1917 wins top Golden Globe as Netflix favourites fall short


The Golden Globes lived up to their reputation as Hollywood’s most unpredictable awards show.

1917, a World War 1 epic from director Sam Mendes and Universal Pictures, won the prize for best drama on Sunday from the Hollywood Foreign Press Association, inserting itself into an awards race just days ahead of its wide release in theaters. Mendes also took home the prize for best director.

That was bad news for Netflix. 1917 beat four other pictures including three contenders from the streaming giant: The IrishmanMarriage Story and The Two Popes. Pundits had seen The Irishman as the frontrunner — not just on Sunday night but at the Academy Awards next month. But Netflix won just two prizes on the night, one for its TV show The Crown and another for the film Marriage Story.

The result is a scrambled race for the best-picture Oscar — Hollywood’s most coveted prize — as nine different movies won awards out of the 14 Golden Globe categories, and no movie won more than three.

If any film emerged as a frontrunner for the Oscars, it is Quentin Tarantino and Sony’s Once Upon a Time in Hollywood, which won the Golden Globe for best film comedy. Tarantino also won best screenplay for his ode to 1960s Hollywood, while Brad Pitt won best supporting actor for his performance as a stunt double to the film’s lead actor Leonardo DiCaprio.

“Thank you to the eclectic and ever raucous Hollywood Foreign Press Association,” Pitt said in accepting his award.

Big names

While the Oscars reflect the tastes of the people who work in Hollywood, the Globes are decided by a few dozen international journalists.

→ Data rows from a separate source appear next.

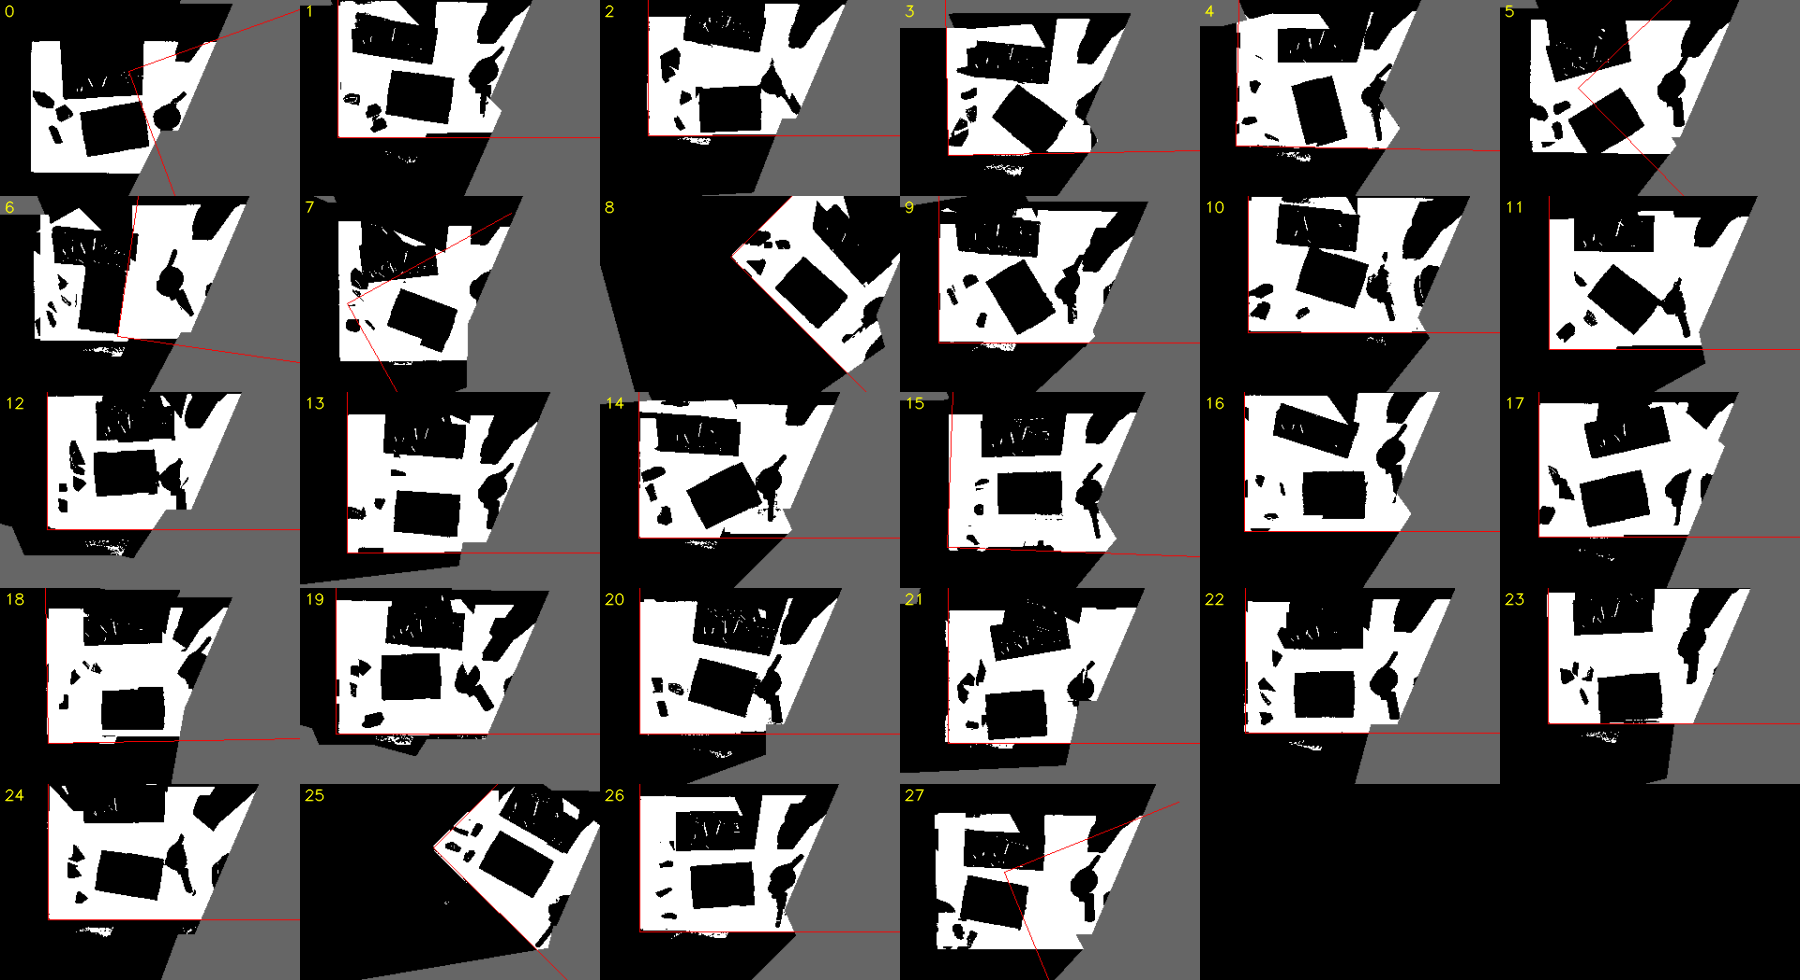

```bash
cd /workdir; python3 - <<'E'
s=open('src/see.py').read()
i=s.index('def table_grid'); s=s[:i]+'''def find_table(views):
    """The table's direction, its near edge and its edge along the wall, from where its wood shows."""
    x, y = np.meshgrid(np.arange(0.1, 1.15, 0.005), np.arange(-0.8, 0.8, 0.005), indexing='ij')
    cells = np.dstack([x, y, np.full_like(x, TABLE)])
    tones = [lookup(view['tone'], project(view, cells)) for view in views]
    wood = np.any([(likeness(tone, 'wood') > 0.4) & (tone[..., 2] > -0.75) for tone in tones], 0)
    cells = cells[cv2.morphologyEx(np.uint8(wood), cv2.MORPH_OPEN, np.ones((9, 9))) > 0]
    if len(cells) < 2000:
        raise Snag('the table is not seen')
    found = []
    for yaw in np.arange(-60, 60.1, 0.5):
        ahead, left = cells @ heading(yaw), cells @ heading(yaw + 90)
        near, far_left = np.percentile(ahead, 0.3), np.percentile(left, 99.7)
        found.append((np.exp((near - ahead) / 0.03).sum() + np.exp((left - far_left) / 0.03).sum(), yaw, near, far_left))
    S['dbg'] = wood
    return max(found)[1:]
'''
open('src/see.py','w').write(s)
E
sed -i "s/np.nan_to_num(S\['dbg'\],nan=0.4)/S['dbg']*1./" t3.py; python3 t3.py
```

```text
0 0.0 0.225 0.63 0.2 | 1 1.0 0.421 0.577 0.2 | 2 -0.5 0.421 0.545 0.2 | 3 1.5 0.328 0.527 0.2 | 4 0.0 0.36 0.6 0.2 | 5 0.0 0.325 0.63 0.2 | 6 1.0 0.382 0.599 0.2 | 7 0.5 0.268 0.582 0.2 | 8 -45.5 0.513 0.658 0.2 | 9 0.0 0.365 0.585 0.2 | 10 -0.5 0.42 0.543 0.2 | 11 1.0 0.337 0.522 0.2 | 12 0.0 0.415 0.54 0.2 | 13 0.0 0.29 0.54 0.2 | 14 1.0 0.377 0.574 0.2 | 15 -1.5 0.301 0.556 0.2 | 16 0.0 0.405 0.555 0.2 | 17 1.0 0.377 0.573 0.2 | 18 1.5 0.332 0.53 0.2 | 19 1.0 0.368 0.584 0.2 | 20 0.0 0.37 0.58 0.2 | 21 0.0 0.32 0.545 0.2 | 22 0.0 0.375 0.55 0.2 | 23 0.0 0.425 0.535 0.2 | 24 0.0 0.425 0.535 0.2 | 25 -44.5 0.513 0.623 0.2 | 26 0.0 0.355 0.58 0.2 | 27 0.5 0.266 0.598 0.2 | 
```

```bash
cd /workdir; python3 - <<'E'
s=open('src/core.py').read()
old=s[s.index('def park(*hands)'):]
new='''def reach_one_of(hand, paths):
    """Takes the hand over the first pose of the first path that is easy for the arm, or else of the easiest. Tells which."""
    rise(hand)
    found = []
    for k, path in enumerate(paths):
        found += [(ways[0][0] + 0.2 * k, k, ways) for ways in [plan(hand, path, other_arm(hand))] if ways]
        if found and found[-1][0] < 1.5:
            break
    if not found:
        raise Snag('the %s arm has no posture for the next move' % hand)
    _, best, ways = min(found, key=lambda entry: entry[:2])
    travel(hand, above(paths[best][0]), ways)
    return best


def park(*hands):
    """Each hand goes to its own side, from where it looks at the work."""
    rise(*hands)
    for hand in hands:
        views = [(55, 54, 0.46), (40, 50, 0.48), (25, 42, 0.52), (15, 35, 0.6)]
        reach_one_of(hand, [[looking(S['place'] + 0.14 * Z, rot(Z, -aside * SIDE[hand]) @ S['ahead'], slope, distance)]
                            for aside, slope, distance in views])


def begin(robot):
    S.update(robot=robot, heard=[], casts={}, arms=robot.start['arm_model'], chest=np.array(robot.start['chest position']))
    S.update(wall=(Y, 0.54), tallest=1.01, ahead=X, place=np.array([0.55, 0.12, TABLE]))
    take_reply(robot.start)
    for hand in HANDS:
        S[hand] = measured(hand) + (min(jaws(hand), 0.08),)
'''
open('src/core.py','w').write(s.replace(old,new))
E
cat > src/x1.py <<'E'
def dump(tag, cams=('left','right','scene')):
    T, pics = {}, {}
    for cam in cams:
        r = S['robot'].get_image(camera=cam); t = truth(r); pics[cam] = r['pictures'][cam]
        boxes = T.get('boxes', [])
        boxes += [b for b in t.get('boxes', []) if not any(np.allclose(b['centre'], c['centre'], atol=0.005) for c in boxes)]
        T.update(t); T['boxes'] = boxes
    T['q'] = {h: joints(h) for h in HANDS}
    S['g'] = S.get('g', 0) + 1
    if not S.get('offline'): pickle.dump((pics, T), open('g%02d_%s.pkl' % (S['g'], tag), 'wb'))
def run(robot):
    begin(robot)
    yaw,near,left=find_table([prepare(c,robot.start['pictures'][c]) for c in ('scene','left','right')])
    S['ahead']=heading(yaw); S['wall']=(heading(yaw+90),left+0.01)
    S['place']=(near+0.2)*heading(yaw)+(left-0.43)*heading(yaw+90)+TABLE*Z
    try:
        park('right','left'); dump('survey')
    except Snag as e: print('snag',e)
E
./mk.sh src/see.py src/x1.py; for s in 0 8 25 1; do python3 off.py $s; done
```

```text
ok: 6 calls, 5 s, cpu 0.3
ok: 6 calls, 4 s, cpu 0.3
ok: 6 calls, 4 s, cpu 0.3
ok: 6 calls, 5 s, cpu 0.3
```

They have always shown a preference for big names, leading to surprise winners.

1917, which opened in select theatres in December, will go into wide release on 10 January. Winners in the big Golden Globe categories, best drama and best musical or comedy, have gone on to win best-picture Oscars five times over the past decade. Double winners include Green BookMoonlight and Argo.

And while the Golden Globes have never been the best predictor of Oscar glory, the top awards can extend a movie’s life at the box office, and a growing cadre of streaming services view them as a key way to bring in subscribers and attract talent for projects.

Netflix has chased awards with particular gusto, spending tens of millions of dollars on campaigns and angering competitors. Awards voters were at first reluctant to acknowledge Netflix, which has upended Hollywood’s economics.

Major theatre chains refuse to show Netflix movies — because they become available for streaming so soon — and some major media companies have stopped selling their TV shows and films to the streaming giant.

But resistance from filmmakers melted in the face of funding for their projects. A veritable who’s who of filmmakers, including Alfonso Cuaron, Martin Scorsese, Noah Baumbach and Ava DuVernay, has now made films for the company. The imprimatur of those lions of cinema has helped Netflix charm awards voters. The company received more Globes nominations than any other studio, and Cuaron won the Oscar for best director last year.

“No one cares about cinema and no one watches network TV,” Globes host and comic actor Ricky Gervais in his opening monologue on the NBC telecast. “Everyone’s watching Netflix.”

Everyone, that is, except members of the Hollywood Foreign Press Association. Netflix’s lavish spending and plethora of nominees didn’t result in many victories.

Parasite won the Golden Globe for best foreign language film, the first South Korean movie to win that prize in the event’s 77-year history. Directed by Bong-Joon Ho, Parasite is a parable of class, family and privilege about a poor Korean family that insinuates itself into the lives of a wealthy family.

The film debuted in October to ecstatic reviews and was named the year’s best film by the National Society of Film Critics.


The win boosts the Oscar odds of Parasite, which has the third-best shot at winning best picture according to Gold Derby. Winning the top prize is always a challenge for a foreign film, and foreign movies can’t even be nominated for the best drama or comedy at the Globes.

Unlike the Emmys and the Oscars, the Golden Globes honour both films and TV shows. HBO’s Succession was crowned best drama while Amazon’s Fleabag won best comedy.

HBO won the most awards of any network, scoring four between Succession, a drama about a family that controls a media empire, and Chernobyl, a miniseries about a disaster at a nuclear plant accident in the old Soviet Union.

Despite earning the most nominations of any network, Netflix only won one prize for TV shows. Apple, a newcomer to the awards circuit, failed to win a statue in its first year competing at the Golden Globes.

The iPhone maker earned three nominations for The Morning Show, its drama set behind the scenes of a TV news programme upended when one of the hosts is accused of sexual harassment.

Apple CEO Tim Cook attended the programme, and was almost immediately subjected to a barb from Gervais, who returned as emcee for the fifth time — and the first since 2016.

“Apple roared into the TV game with The Morning Show, a superb drama about the importance of dignity and doing the right thing made by a company that runs sweatshops in China,” Gervais said during a caustic opening monologue that also touched on paedophilia, Jeffrey Epstein and the celebrities caught up in a college admissions scandal.